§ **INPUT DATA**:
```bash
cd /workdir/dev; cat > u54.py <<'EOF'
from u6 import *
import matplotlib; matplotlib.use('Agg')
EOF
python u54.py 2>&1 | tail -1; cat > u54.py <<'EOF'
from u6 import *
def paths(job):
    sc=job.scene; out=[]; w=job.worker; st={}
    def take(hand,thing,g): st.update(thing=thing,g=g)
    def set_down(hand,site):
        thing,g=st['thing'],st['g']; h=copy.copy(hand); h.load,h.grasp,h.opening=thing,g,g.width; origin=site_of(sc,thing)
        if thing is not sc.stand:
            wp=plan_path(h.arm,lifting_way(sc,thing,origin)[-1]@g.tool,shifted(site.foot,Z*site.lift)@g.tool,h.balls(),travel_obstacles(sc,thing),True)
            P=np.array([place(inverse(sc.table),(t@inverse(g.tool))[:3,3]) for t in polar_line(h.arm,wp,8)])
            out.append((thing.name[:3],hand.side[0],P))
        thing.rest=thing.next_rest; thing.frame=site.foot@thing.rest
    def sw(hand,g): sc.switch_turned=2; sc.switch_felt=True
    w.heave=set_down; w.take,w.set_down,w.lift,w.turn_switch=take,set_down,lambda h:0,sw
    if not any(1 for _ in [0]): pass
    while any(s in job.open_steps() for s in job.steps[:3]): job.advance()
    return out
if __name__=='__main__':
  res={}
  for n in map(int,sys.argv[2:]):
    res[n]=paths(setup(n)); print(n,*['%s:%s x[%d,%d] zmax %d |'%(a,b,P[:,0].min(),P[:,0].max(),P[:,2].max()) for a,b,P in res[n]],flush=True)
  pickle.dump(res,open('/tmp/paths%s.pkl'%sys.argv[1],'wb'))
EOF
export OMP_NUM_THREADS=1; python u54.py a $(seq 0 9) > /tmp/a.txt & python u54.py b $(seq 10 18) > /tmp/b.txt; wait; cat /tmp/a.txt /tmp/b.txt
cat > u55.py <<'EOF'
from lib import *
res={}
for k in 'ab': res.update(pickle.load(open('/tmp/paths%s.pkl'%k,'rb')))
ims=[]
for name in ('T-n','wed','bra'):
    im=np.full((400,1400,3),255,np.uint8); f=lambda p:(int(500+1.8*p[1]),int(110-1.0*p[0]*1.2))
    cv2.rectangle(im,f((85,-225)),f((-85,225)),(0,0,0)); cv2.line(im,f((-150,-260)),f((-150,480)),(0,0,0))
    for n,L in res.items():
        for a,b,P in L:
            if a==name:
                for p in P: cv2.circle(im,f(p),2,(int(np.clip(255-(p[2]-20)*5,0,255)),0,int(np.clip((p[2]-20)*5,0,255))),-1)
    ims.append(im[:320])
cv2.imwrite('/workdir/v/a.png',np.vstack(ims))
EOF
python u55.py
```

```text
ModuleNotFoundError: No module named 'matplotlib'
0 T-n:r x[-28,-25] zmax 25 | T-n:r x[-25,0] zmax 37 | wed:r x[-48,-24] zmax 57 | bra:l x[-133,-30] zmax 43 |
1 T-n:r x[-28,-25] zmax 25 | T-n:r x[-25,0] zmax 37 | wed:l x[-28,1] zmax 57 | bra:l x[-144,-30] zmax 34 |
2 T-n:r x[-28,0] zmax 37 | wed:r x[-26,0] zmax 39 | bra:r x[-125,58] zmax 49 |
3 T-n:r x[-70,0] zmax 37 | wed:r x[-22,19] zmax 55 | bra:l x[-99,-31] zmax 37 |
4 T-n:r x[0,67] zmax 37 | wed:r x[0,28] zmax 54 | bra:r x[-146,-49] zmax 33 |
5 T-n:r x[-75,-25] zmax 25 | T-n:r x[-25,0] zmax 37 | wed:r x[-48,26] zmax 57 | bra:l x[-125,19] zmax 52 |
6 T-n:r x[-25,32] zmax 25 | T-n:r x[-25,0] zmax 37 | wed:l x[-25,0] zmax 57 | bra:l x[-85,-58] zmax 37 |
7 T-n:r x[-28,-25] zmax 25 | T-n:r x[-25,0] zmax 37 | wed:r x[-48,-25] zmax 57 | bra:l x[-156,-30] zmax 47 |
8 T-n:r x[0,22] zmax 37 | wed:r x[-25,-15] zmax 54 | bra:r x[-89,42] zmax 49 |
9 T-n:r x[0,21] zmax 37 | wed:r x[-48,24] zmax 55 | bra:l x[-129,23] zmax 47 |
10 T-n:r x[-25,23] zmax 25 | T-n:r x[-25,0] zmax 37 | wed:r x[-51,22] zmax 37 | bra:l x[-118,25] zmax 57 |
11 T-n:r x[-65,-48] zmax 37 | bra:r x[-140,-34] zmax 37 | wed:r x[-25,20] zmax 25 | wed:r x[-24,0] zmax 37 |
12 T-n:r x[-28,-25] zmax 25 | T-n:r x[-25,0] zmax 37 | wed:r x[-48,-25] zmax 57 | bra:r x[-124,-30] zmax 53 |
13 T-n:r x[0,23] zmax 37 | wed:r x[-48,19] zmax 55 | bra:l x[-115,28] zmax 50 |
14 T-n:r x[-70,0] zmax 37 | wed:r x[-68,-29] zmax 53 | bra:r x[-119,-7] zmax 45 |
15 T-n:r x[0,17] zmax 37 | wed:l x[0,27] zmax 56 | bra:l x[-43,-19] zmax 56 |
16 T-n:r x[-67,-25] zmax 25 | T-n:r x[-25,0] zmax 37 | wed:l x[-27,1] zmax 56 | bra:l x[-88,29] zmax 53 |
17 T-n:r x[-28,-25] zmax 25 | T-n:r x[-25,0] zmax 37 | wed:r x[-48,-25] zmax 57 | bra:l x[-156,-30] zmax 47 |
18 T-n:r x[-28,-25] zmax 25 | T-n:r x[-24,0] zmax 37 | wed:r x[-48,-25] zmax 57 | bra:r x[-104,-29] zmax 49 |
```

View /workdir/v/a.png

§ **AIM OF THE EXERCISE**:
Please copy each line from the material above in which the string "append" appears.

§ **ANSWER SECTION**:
            out.append((thing.name[:3],hand.side[0],P))
    ims.append(im[:320])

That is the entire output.